Last week, we highlighted how Oreo's parent, Mondelēz International, redeployed their ad spending in order to connect with consumers. It turns out they tripled their marketing with Facebook.
The WSJ story lists other examples of massive shifts in advertising revenue now going to “The Big Three of Digital Advertising” – Google, Facebook, and Amazon.
Part of these strategic moves were designed to “meet consumers where they are.” During COVID, that meant sitting at home, staring at their computer screens.
But the appeal of ad tech is also about AI, data, targeting, ROI, and measuring results – all advantages over advertising in magazines, on cable news, or on the radio.
And while COVID may have spiked this data, the trajectory toward “The Big Three” has been in place for years.
The WSJ quotes Nicole Perrin, eMarketer principal analyst who notes, “The pandemic zapped us two years into the future on the commerce side.”
Will this trend abate as the world of advertising and media returns to some semblance of “normal?”
Most experts in the space don't think so.
Suzy Batiz, a small business owner who routinely worked with Bed, Bath & Beyond on event and coupon promotions for her line of products put it bluntly:
“This is our future. I don't think we will ever go back.”
That puts this dilemma right where many don't want it to go: Under the Dome. That is, Congress.
Our representatives in D.C. will be tasked with untangling this pandemic-fueled mess. And talk of break-ups and new regulation will likely take place.

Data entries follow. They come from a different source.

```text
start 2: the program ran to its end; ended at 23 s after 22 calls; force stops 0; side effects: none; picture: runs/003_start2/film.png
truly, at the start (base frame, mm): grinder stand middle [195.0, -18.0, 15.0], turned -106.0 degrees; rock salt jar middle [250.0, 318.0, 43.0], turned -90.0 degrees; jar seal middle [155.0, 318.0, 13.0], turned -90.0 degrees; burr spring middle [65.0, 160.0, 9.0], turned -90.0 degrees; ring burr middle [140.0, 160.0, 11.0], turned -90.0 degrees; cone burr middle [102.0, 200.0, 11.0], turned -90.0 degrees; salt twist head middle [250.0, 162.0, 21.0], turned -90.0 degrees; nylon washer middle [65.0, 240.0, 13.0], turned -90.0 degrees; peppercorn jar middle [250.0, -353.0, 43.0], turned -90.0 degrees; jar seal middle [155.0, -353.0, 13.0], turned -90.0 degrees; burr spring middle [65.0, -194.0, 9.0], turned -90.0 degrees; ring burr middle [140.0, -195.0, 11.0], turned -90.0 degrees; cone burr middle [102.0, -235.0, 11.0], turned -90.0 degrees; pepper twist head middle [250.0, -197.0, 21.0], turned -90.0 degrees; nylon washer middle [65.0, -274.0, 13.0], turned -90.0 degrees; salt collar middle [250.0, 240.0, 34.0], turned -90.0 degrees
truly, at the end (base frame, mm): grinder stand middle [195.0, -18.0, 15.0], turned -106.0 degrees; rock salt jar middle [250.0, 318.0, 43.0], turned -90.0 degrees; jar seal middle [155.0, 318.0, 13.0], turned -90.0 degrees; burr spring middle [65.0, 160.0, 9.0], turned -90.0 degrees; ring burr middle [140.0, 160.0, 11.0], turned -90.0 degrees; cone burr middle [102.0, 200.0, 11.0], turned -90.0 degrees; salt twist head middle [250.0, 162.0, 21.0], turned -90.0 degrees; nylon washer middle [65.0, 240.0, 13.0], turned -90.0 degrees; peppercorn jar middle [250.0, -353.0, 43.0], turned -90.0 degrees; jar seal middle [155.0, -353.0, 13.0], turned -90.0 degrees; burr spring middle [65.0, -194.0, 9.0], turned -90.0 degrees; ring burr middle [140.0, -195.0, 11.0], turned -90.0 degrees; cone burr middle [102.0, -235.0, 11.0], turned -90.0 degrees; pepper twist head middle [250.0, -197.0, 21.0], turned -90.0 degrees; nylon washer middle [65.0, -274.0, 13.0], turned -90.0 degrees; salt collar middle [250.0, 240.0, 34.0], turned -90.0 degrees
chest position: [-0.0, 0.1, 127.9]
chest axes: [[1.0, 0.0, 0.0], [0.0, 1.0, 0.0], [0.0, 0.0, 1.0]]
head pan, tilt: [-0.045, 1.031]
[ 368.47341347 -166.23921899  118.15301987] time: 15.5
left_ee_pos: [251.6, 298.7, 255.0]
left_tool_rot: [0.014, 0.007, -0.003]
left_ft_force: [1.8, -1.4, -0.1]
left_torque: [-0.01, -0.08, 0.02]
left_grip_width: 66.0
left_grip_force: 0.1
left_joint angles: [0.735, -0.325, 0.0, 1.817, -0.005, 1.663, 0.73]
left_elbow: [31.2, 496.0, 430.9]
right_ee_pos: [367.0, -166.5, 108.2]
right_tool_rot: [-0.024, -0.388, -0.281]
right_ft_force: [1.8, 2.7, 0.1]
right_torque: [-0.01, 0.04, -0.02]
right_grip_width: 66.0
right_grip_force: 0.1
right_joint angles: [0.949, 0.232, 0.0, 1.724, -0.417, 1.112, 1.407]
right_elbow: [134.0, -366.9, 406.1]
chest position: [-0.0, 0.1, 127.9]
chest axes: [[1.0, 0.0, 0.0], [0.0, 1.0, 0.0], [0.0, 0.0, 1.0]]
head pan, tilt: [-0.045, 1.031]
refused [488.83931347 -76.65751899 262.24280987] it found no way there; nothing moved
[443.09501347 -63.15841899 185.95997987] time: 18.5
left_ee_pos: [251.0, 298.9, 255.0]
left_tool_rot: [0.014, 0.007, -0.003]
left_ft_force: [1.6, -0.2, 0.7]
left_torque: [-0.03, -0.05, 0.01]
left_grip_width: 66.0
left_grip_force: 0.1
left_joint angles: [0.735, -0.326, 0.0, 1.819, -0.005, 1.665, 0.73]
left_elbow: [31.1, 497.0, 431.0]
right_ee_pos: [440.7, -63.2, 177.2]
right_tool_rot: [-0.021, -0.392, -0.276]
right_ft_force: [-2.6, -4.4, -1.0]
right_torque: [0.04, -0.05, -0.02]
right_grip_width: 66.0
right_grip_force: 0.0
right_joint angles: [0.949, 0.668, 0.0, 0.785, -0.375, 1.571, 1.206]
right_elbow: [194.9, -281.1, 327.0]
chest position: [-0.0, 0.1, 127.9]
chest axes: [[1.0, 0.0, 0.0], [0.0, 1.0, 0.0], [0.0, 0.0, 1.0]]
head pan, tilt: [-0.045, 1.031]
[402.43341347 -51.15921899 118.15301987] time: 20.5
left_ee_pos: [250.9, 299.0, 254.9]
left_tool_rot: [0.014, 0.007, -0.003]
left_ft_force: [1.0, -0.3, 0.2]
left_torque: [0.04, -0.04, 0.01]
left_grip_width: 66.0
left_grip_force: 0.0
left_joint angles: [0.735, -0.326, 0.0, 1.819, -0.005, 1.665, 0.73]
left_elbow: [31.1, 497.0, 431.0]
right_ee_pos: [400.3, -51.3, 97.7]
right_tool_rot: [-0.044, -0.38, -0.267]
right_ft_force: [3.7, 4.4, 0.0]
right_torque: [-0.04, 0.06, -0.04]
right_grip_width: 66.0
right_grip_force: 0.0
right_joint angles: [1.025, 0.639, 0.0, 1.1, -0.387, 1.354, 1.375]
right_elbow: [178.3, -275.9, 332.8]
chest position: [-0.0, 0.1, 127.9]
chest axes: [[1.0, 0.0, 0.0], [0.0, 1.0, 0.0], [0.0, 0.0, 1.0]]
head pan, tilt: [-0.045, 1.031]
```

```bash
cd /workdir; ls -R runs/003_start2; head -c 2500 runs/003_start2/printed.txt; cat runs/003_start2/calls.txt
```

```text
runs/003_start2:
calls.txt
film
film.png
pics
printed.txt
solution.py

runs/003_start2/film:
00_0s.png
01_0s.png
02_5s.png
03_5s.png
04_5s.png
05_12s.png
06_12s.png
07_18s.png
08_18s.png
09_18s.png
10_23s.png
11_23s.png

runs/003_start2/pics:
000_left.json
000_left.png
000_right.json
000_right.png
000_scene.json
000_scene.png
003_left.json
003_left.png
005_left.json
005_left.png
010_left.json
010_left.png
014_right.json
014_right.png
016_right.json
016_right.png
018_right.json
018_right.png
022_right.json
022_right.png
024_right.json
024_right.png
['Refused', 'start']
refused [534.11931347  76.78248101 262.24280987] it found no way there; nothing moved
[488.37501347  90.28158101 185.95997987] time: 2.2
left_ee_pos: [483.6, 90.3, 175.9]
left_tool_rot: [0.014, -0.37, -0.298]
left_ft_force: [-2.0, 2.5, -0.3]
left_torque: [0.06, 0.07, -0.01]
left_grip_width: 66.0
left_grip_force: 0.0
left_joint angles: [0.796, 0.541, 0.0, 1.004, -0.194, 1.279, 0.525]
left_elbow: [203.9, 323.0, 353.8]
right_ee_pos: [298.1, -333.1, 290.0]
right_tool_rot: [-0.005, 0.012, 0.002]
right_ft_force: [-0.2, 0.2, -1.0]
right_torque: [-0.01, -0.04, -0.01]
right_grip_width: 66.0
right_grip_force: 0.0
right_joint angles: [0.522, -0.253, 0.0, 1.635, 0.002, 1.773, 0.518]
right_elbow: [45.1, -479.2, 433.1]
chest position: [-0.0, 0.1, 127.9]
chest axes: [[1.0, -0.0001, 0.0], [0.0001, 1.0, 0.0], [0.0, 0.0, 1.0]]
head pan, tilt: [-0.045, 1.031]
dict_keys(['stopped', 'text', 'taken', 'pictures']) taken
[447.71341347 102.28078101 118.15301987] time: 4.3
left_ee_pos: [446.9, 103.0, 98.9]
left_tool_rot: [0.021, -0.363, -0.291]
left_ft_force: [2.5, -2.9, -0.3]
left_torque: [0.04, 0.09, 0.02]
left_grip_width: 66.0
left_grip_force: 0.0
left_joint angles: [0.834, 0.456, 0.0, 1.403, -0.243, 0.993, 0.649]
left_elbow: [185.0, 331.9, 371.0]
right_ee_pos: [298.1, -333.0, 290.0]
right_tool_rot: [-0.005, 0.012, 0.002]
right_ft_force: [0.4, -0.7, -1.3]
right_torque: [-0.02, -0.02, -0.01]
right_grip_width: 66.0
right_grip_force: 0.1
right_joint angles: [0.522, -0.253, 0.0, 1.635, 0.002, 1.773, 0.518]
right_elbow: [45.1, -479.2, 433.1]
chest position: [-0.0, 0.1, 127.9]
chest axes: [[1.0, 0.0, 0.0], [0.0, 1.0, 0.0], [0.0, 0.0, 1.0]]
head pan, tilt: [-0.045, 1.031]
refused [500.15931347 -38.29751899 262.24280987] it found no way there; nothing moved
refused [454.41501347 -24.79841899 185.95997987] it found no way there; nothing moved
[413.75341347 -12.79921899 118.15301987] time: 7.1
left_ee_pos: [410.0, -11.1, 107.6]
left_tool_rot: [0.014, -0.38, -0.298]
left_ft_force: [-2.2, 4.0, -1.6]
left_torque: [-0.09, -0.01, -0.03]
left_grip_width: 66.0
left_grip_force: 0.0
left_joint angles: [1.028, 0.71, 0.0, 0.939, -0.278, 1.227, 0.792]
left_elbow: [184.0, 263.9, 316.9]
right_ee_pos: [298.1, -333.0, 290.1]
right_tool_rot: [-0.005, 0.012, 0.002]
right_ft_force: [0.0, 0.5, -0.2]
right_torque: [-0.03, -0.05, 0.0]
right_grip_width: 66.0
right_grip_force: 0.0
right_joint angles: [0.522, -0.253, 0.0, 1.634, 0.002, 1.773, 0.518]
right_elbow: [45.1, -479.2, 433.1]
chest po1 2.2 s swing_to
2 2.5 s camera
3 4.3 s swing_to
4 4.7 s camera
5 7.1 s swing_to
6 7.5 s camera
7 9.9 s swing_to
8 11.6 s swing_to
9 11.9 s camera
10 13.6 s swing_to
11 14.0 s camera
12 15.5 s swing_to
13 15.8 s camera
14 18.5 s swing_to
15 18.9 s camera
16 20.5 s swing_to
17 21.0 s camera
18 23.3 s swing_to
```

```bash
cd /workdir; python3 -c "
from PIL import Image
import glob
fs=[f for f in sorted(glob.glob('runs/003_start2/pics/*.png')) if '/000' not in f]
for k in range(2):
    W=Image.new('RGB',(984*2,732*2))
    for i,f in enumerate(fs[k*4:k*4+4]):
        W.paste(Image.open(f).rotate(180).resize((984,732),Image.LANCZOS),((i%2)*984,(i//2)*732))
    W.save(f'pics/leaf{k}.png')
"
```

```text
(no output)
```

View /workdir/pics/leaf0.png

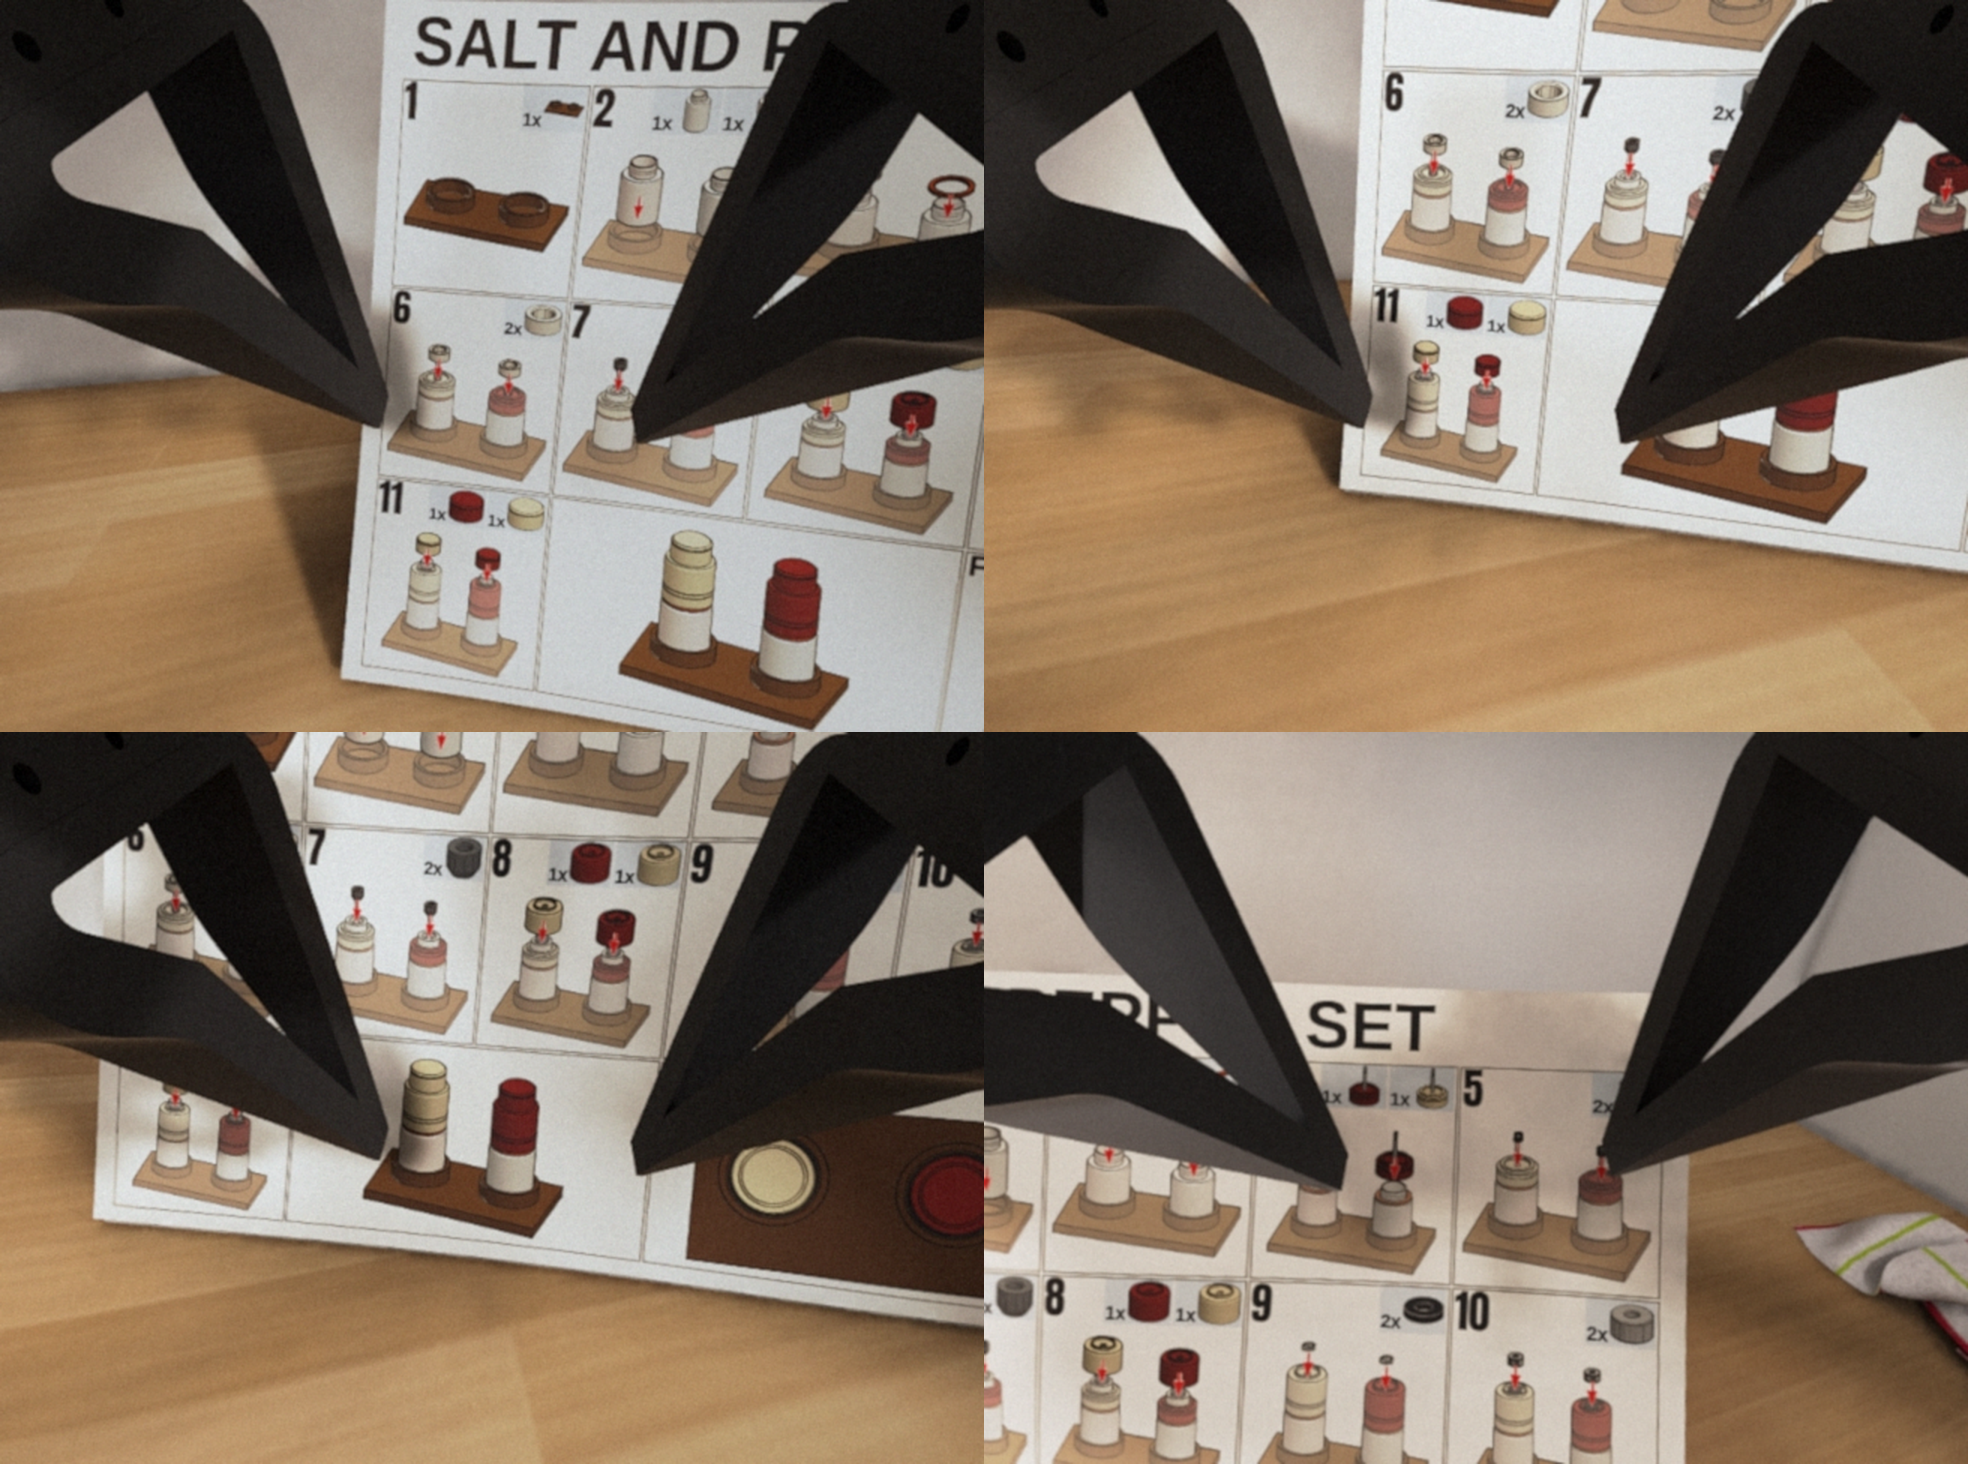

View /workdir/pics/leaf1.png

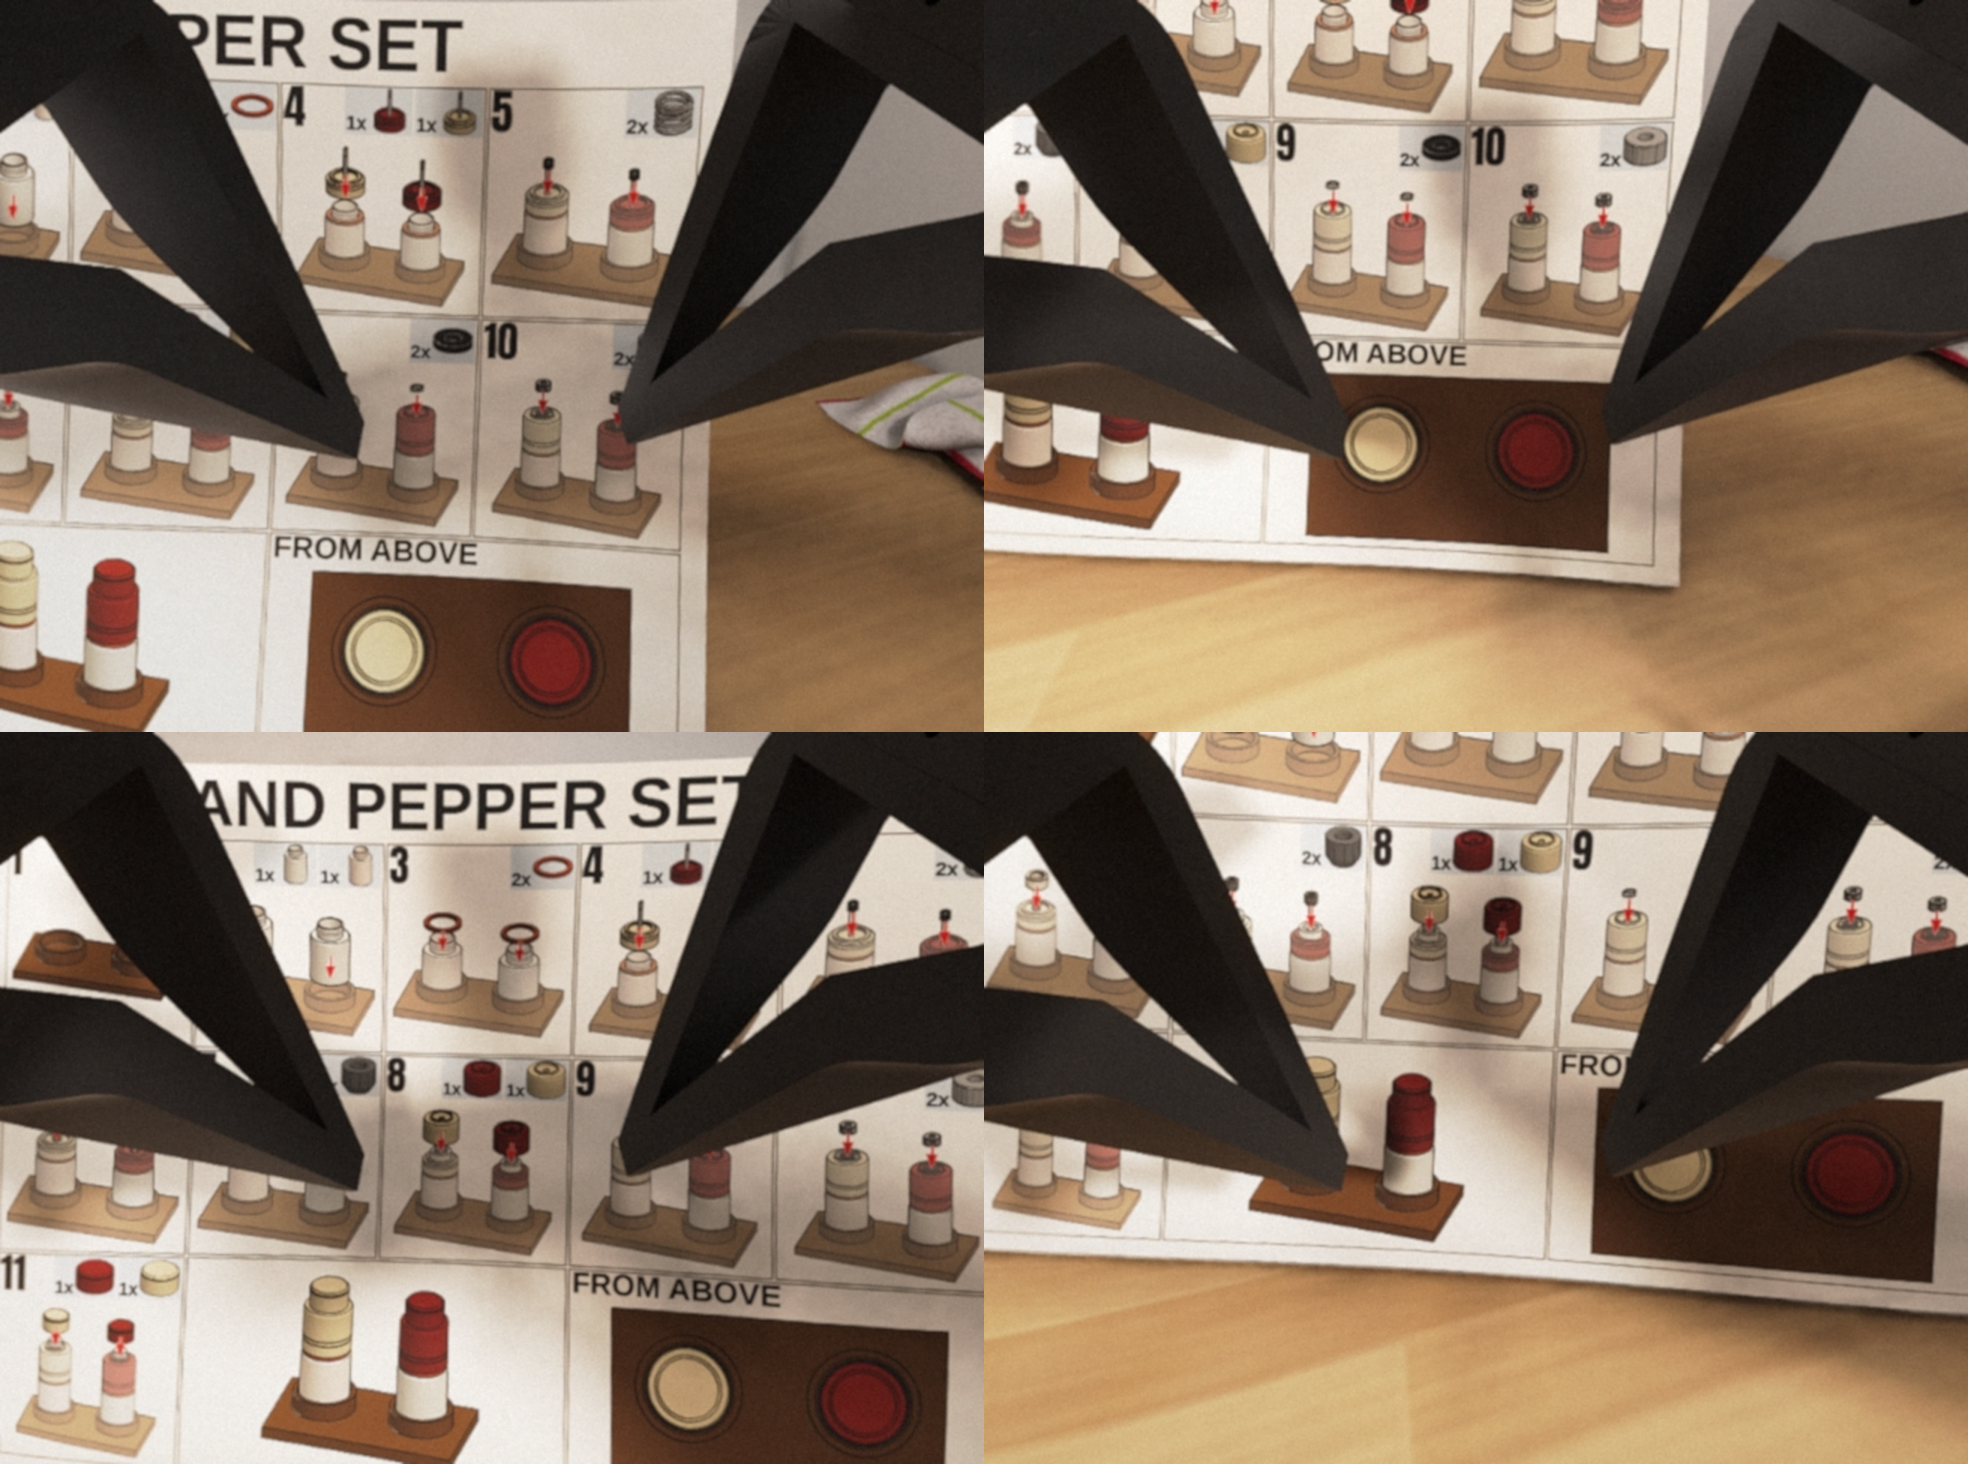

How all of that will effect broadcast radio's tenuous advertising future is anybody's guess. The radio business has overwhelmingly supported deregulation over the past few decades for its own holdings. And many radio owners feel that looser government shackles is the only way they can compete moving forward.
But free market capitalism is what has gotten us to this point where three tech giants are riding the big revenue wave, sucking up more than 50¢ of every ad dollar.
Will traditional media companies that own TV stations, newspapers, and radio stations actively lobby to put the reins on “The Big Three” and other tech juggernauts? Their collective future as viable media businesses is on the line.
Will radio broadcasters come to terms with the fact that limiting their efforts to “radio dollars stunts their growth and hurts their ability to survive and thrive? Will they pivot and transform themselves into strong, local platforms that effectively deliver consumers across multiple channels?
Will consumers step up to protest the use of their data and related privacy concerns? Will they care enough to push back against algorithms and AI, and how they're deployed?
We got our wish – we indeed live in interesting times.